In 1813, the Ottoman Empire's currency system was in a state of profound disarray, a direct consequence of prolonged warfare, fiscal desperation, and a deep-seated monetary crisis. The empire had been embroiled in nearly continuous conflict, including the recent Russo-Turkish War (1806-1812) and internal rebellions, which drained the treasury and led to severe debasement of the primary silver coin, the
kuruş. Successive Sultans, lacking sufficient silver reserves, had drastically reduced the silver content of newly minted coins to fund state expenses, creating a chaotic circulation of older, purer coins and newer, debased ones. This practice, known as
tağşiş, destroyed public confidence, as people hoarded old coins and rejected new ones, leading to multiple exchange rates and widespread economic uncertainty.
The monetary landscape was a complex and fragmented patchwork. Alongside the official Ottoman coinage, a vast array of foreign currencies—especially Austrian thalers, Spanish dollars, and Dutch lion dollars—circulated freely and were often preferred for their reliable silver content. These foreign coins were essential for both international trade and large domestic transactions, underscoring the state's loss of monetary sovereignty. Furthermore, the empire lacked a unified, standardized coinage; provincial mints operated with some autonomy, and the widespread use of debased copper
mangır for small daily transactions added another layer of complexity to an already unstable system.

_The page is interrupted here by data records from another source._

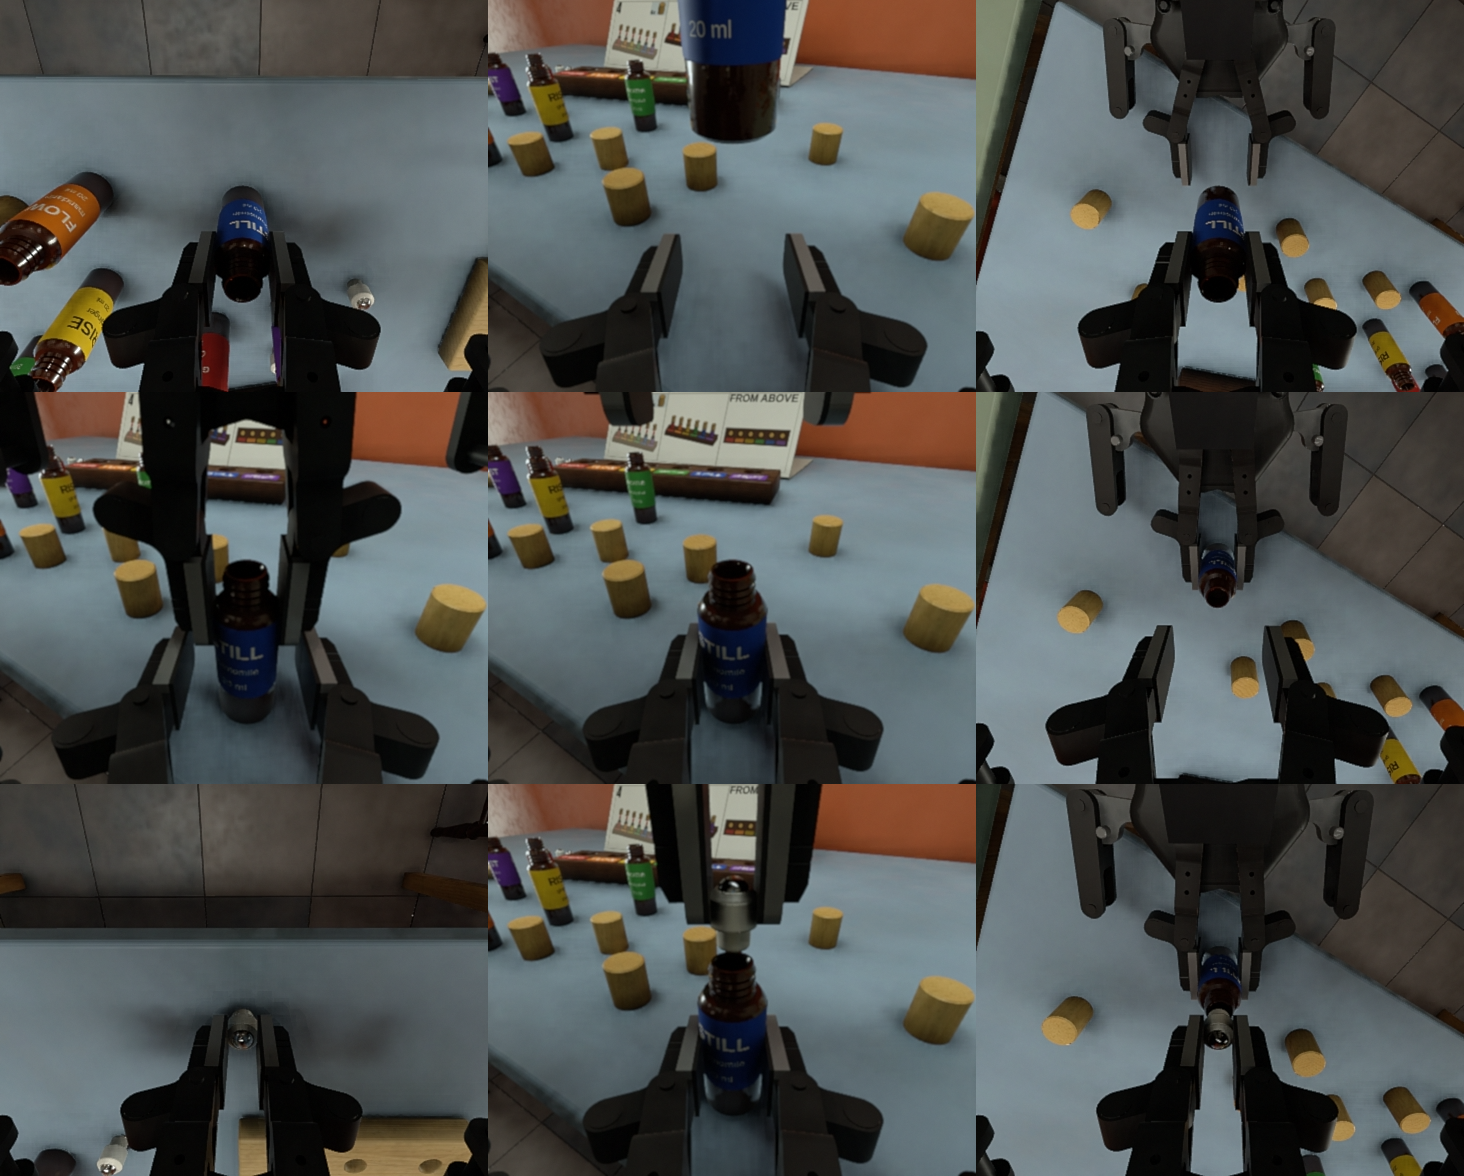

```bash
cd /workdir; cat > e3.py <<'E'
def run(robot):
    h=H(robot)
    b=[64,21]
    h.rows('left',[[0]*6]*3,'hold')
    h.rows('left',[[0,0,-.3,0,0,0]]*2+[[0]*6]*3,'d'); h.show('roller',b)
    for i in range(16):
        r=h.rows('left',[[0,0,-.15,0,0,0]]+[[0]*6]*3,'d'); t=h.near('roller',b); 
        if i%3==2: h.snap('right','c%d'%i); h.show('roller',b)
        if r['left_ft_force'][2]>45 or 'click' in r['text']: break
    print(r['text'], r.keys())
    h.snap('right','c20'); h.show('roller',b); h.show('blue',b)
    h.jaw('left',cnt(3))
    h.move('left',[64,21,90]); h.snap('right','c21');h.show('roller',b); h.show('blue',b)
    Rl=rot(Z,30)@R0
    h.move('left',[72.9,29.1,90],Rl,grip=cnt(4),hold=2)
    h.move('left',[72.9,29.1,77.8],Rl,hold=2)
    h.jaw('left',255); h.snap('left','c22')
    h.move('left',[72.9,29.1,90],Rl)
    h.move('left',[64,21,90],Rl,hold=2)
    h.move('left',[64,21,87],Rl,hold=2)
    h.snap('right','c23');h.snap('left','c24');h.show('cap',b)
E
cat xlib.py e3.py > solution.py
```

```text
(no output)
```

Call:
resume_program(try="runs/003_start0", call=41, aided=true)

This currency instability had severe socioeconomic consequences. It disrupted trade, encouraged speculation, and caused price inflation that disproportionately burdened the common people and salaried officials, including the Janissaries, whose fixed pay in devalued currency fueled discontent. The chronic shortage of sound money also stifled economic development and complicated tax collection, as the state itself struggled to ascertain the real value of its revenues. Thus, in 1813, the Ottoman monetary system was not merely an economic issue but a critical symptom of the empire's broader administrative and structural weaknesses, highlighting an urgent need for reform that would only be tentatively addressed in the coming decades under Sultan Mahmud II.